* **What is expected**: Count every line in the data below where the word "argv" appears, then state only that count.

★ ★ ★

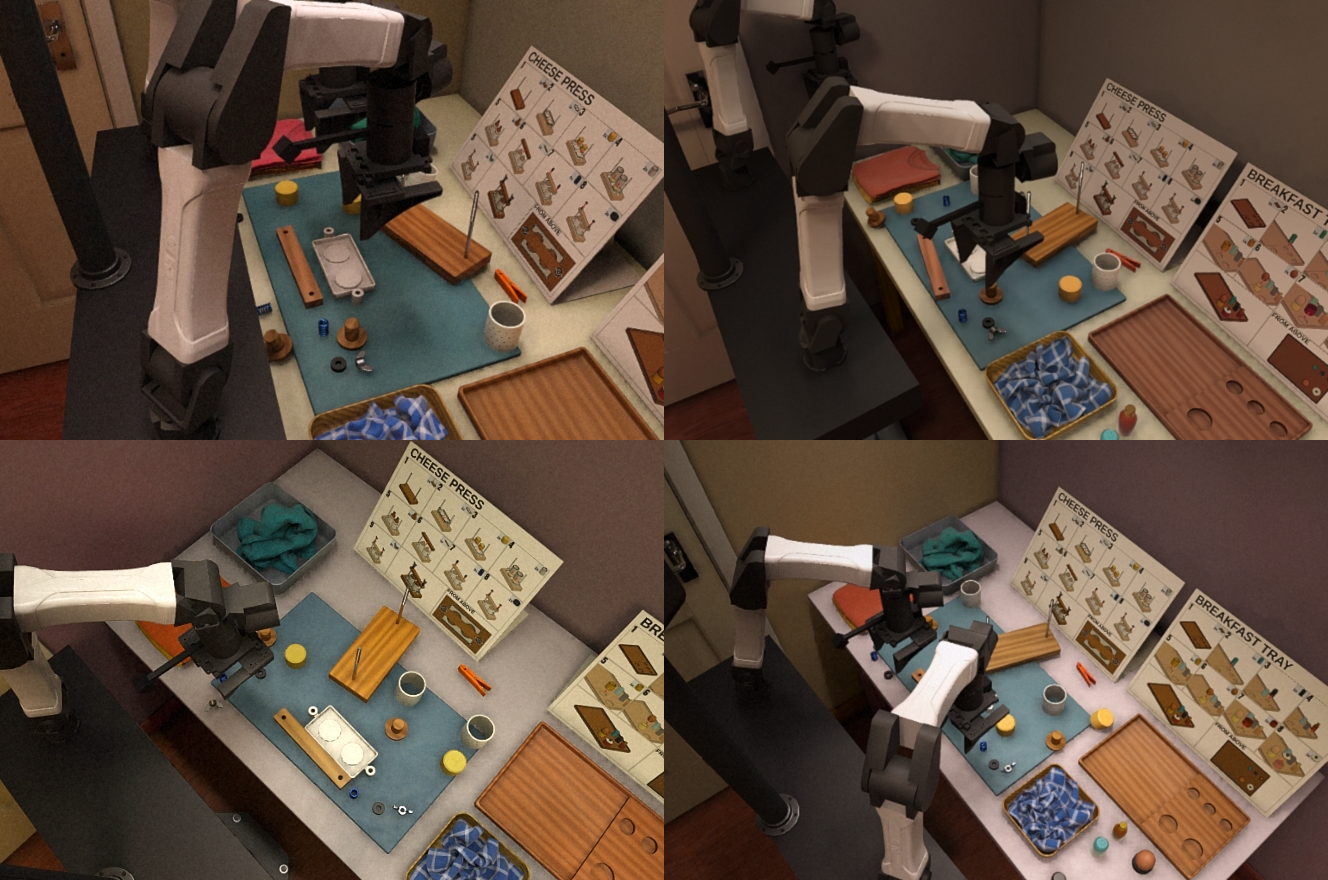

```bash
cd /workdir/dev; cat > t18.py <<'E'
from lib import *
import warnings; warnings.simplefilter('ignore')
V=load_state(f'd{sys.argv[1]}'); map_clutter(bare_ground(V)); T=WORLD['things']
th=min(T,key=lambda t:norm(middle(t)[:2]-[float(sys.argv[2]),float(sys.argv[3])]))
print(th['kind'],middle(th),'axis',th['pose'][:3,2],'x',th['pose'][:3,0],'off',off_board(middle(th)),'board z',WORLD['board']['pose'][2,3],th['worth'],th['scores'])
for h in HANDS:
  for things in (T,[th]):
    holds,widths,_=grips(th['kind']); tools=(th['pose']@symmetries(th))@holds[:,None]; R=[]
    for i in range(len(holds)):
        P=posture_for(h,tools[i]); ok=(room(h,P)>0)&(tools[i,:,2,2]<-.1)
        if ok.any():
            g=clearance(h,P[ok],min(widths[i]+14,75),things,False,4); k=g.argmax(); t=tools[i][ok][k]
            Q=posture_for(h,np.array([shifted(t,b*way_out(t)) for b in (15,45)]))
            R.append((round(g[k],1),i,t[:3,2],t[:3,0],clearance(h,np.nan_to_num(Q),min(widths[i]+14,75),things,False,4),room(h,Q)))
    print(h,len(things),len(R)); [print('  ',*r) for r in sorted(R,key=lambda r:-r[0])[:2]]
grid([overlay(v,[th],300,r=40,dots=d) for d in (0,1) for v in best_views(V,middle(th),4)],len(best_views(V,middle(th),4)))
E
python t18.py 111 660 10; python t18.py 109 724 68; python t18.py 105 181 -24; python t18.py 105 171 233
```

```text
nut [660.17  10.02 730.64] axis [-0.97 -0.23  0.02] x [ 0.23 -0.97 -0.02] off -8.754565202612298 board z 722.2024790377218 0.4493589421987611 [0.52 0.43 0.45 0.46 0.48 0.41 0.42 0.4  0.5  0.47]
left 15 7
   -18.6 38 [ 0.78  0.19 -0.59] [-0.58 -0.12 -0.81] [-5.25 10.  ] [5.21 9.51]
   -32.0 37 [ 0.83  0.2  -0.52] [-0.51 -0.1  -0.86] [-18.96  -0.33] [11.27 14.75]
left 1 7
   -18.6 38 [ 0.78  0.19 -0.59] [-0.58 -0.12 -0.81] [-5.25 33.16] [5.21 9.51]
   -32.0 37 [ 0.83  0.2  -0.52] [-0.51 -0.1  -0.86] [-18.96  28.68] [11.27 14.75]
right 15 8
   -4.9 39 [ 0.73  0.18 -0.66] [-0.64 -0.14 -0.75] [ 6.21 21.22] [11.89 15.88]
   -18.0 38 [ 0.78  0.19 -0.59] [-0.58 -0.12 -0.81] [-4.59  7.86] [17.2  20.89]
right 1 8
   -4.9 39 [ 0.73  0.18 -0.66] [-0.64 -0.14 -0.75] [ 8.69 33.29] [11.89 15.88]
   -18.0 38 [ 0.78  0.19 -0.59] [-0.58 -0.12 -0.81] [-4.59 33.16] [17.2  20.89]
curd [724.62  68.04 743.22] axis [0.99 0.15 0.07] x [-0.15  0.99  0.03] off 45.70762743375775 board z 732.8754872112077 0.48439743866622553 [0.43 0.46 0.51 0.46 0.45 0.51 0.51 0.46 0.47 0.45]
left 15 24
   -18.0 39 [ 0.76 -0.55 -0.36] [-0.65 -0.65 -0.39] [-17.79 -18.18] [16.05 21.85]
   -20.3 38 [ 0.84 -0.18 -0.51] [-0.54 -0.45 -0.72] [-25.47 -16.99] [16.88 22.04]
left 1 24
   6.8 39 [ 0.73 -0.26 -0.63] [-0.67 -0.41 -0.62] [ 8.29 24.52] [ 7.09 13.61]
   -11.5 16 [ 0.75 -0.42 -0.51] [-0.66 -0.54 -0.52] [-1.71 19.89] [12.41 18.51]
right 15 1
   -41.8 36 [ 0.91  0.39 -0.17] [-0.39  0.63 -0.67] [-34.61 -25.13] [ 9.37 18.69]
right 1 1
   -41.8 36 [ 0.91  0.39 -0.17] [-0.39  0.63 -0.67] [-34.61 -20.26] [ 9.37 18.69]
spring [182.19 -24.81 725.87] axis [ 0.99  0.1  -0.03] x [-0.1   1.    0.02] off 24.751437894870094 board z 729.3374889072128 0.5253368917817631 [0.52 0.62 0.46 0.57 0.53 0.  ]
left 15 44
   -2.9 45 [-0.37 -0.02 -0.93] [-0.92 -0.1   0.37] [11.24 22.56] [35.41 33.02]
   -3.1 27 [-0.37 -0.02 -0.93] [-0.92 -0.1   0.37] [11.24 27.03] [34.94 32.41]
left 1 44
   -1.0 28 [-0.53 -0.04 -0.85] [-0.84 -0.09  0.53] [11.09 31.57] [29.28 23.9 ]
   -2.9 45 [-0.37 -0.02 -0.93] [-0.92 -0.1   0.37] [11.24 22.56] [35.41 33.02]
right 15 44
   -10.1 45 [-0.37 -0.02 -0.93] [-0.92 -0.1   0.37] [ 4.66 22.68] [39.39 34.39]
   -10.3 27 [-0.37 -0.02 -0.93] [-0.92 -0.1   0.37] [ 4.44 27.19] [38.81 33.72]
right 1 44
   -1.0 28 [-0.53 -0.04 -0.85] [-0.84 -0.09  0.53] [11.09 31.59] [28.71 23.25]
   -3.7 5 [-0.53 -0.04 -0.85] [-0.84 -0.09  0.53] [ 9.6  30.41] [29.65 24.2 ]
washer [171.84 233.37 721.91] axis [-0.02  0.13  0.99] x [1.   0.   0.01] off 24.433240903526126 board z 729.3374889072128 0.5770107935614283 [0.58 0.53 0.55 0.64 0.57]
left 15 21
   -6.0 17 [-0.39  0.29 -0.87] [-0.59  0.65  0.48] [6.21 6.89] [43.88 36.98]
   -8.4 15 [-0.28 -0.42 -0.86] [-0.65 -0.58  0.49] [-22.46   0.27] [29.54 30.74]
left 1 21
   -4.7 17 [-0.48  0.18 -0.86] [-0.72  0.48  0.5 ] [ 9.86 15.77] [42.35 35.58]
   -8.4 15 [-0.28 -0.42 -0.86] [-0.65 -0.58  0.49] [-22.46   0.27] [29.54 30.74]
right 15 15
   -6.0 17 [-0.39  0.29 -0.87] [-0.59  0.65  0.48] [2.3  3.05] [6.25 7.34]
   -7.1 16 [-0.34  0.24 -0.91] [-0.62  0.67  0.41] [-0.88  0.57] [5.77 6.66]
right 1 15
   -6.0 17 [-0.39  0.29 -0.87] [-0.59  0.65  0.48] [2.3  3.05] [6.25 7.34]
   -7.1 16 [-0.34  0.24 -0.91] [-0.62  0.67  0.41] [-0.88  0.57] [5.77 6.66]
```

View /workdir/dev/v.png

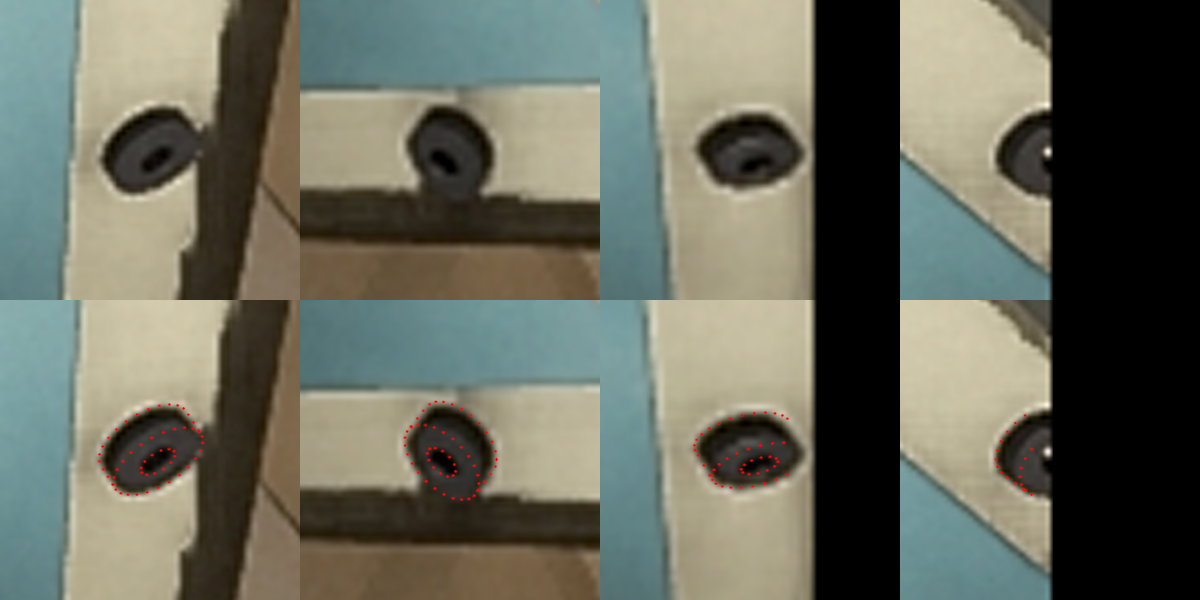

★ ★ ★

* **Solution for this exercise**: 2